I was struck by the extraordinary freshness of the fantasy world inhabited by the ballerina, who is brought back to life in this story told with such wonderful crispness.The film shines as a message of hope, a call to rebirth and love. The ballerina, first torn by anguish, is delivered through an initiation to a Mystery of light (a mystery in the sense of a religious or esoteric ritual, as in the Eleusinian mysteries).

The film's montage is a masterpiece of subtlety and poetry. Laury Granier's images fulfil the most rigorous demands of thought and imagination, thanks to his virtuosity. Everything becomes music. The film itself is impregnated with sounds, carried by the musical score. Everything is dance, nothing is superfluous. The only form of verbal commentary Laury Granier allows himself are the inserts preceding each sequence.

Paul Klee would have adored this film. He would have been delighted by its colour, by its musicality, by its fade-ins, where colour and sound merge harmoniously.

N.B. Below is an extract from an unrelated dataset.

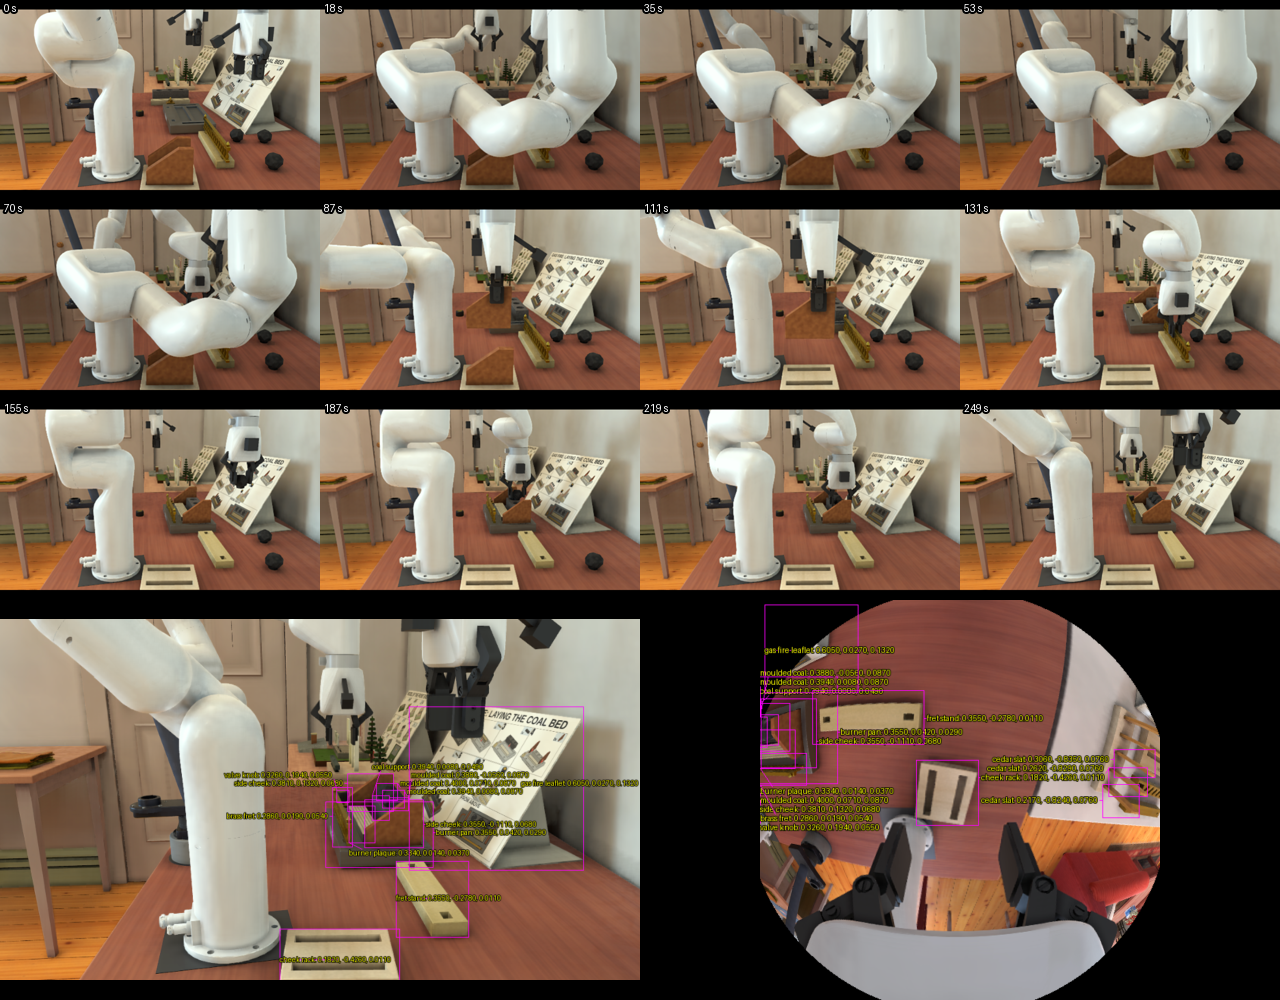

The photography is absolutely superb. "Poetic scissors" were applied to the editing. It is a beautiful film, a film with a future. If the world surrealist comes to mind, it is not so much to remind us of a moment in the history of art and ideas, as to express the astonishing strength of this New Age of the Imagination, transfiguring images of reality to revive in us the fire of poetry and universal emotion.

Adelina Rodolico Gariglio, Mondovi, 21 March 1997

translation into english Christophe Cuny and Catherine Pradeille.

Some extracts from the Mummy Mommy press book

"Pasolini spoke of a poetic cinema in contrast to a cinema of prose. Poetry! Poetry is everywhere in Mummy Mommy, first to be found in the rush of images and in the dazzle of the montage. (...) This film is like none other today, and that is why it appeals to me and moves me."

(Jean-Paul Rappeneau, director of Cyrano among others, President of the Cinémathèque Française)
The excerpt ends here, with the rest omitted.